Snapcraft 3.8 has been released with various changes

Sep 10, 2019 13:05 GMT  ·  By

Canonical has released Snapcraft 3.8, a new feature and maintenance update of their in-house built tool for packaging Linux apps in the Snap universal binary format.

Made for Ubuntu, but also available on the software repositories of various other popular GNU/Linux distributions, the Snapcraft tool lets application developers easily distribute their apps across multiple operating systems by packaging them in the Snap universal and containerized binary format.

These days, Snaps are being packaged and published by some of the major tech companies, such as Microsoft, Google, Mozilla, Spotify, and others, to make it easier for users to install cross-platforms apps on their GNU/Linux distributions. That's why Canonical decided to make a Windows installer for Snapcraft.
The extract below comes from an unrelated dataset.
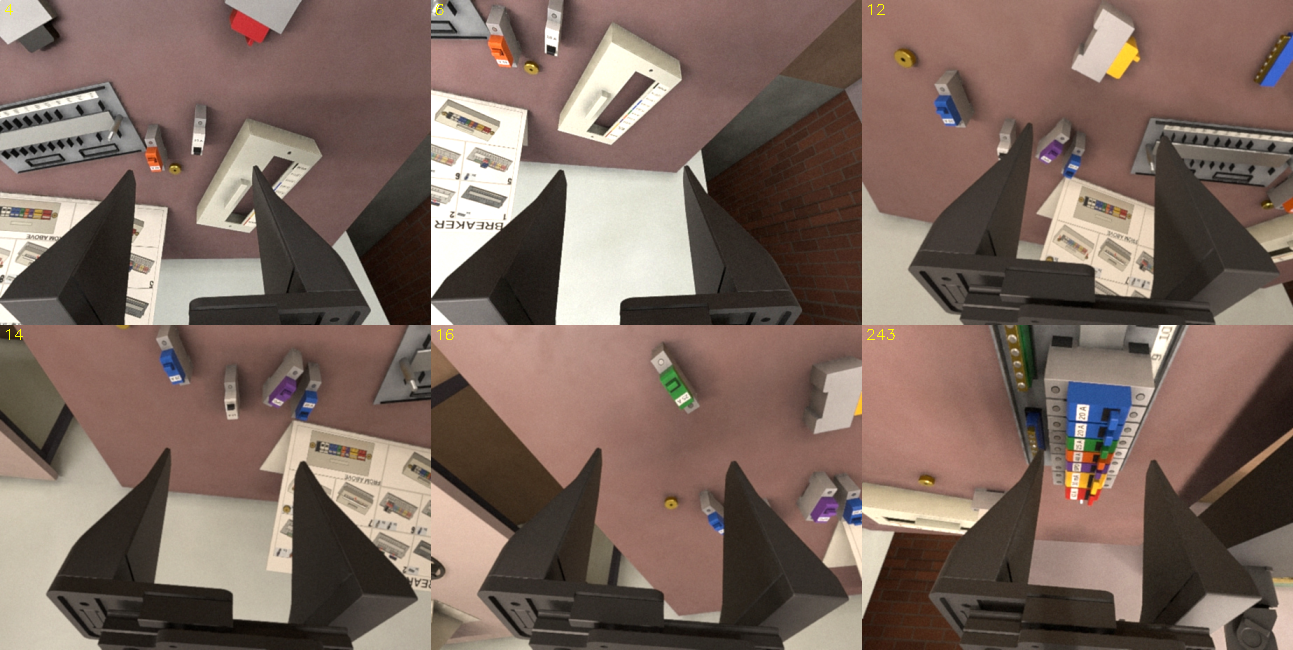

"Support for a Windows installer has been fully fleshed out and ready to be delivered, this means that Snapcraft will soon be able to run natively from Windows," Sergio Schvezov, Software Engineer at Canonical. The Windows installer will allow developers to package their apps as Snaps on Windows 10.

What's new in Snapcraft 3.8

The Snapcraft 3.8 release comes with some goodies for those who are already using the tool, such as support for using the build-bases keyword together with the kernel and snapd snap types, support for the GNOME 3.28 desktop environment via a new extension, as well as a new syntax to ignore packages.

Parallel building hints have been enforced in both the colcon and catkin plugins, and the rust plugin received support for properly and natively building on the s390x architecture. Snapcraft 3.8 also brings support for building inside Podman containers, as well as numerous other smaller fixes.

The full changelog is available on GitHub, from where you can also download Snapcraft 3.8's source code if you're compiling it yourself. Otherwise, we recommend updating your installations to Snapcraft 3.8 via the stable software repositories of your favorite GNU/Linux distribution.